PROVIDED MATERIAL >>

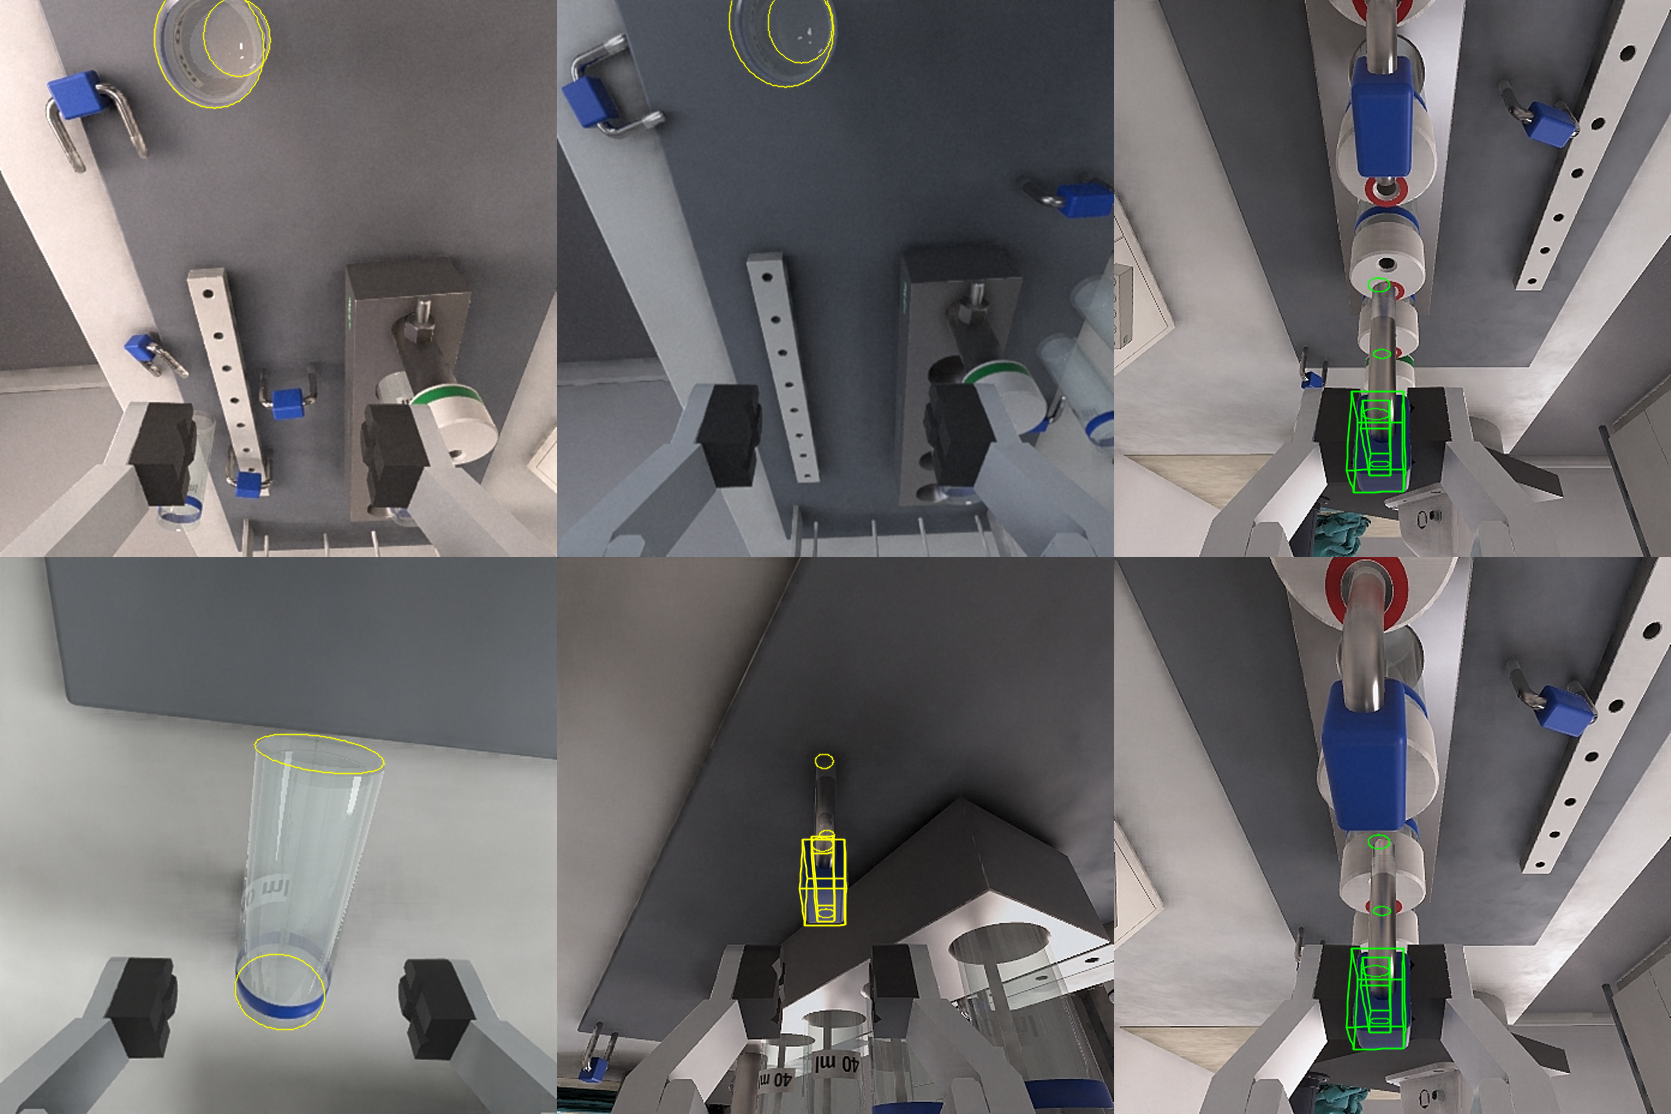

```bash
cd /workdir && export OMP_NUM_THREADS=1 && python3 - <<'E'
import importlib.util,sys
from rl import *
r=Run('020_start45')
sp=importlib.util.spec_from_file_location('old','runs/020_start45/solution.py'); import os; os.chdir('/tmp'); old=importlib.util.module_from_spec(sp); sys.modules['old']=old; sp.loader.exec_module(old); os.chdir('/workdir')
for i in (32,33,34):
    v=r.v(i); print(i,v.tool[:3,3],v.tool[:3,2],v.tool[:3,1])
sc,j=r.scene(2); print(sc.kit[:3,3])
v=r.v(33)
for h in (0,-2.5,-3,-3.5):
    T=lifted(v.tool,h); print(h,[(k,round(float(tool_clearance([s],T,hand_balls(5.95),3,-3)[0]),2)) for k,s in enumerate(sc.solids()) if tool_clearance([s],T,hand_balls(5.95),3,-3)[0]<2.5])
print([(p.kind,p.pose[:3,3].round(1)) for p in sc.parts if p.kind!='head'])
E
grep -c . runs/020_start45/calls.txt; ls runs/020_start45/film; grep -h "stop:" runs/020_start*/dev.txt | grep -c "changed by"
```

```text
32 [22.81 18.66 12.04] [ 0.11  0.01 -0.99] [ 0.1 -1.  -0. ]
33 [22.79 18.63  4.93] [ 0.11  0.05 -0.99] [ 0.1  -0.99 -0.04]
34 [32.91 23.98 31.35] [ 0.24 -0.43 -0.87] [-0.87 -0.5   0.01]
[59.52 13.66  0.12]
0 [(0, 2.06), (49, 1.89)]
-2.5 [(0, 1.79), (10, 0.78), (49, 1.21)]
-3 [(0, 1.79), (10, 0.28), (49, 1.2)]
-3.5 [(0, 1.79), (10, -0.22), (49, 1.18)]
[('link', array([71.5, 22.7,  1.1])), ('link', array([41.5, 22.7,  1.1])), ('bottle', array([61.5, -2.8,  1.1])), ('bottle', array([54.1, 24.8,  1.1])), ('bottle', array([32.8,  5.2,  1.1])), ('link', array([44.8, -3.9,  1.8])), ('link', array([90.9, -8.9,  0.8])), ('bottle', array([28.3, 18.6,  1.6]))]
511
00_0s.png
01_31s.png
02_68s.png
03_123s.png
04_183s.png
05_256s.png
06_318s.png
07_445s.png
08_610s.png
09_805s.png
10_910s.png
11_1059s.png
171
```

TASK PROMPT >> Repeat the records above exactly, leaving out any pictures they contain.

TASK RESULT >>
```bash
cd /workdir && export OMP_NUM_THREADS=1 && python3 - <<'E'
import importlib.util,sys
from rl import *
r=Run('020_start45')
sp=importlib.util.spec_from_file_location('old','runs/020_start45/solution.py'); import os; os.chdir('/tmp'); old=importlib.util.module_from_spec(sp); sys.modules['old']=old; sp.loader.exec_module(old); os.chdir('/workdir')
for i in (32,33,34):
    v=r.v(i); print(i,v.tool[:3,3],v.tool[:3,2],v.tool[:3,1])
sc,j=r.scene(2); print(sc.kit[:3,3])
v=r.v(33)
for h in (0,-2.5,-3,-3.5):
    T=lifted(v.tool,h); print(h,[(k,round(float(tool_clearance([s],T,hand_balls(5.95),3,-3)[0]),2)) for k,s in enumerate(sc.solids()) if tool_clearance([s],T,hand_balls(5.95),3,-3)[0]<2.5])
print([(p.kind,p.pose[:3,3].round(1)) for p in sc.parts if p.kind!='head'])
E
grep -c . runs/020_start45/calls.txt; ls runs/020_start45/film; grep -h "stop:" runs/020_start*/dev.txt | grep -c "changed by"
```

```text
32 [22.81 18.66 12.04] [ 0.11  0.01 -0.99] [ 0.1 -1.  -0. ]
33 [22.79 18.63  4.93] [ 0.11  0.05 -0.99] [ 0.1  -0.99 -0.04]
34 [32.91 23.98 31.35] [ 0.24 -0.43 -0.87] [-0.87 -0.5   0.01]
[59.52 13.66  0.12]
0 [(0, 2.06), (49, 1.89)]
-2.5 [(0, 1.79), (10, 0.78), (49, 1.21)]
-3 [(0, 1.79), (10, 0.28), (49, 1.2)]
-3.5 [(0, 1.79), (10, -0.22), (49, 1.18)]
[('link', array([71.5, 22.7,  1.1])), ('link', array([41.5, 22.7,  1.1])), ('bottle', array([61.5, -2.8,  1.1])), ('bottle', array([54.1, 24.8,  1.1])), ('bottle', array([32.8,  5.2,  1.1])), ('link', array([44.8, -3.9,  1.8])), ('link', array([90.9, -8.9,  0.8])), ('bottle', array([28.3, 18.6,  1.6]))]
511
00_0s.png
01_31s.png
02_68s.png
03_123s.png
04_183s.png
05_256s.png
06_318s.png
07_445s.png
08_610s.png
09_805s.png
10_910s.png
11_1059s.png
171
```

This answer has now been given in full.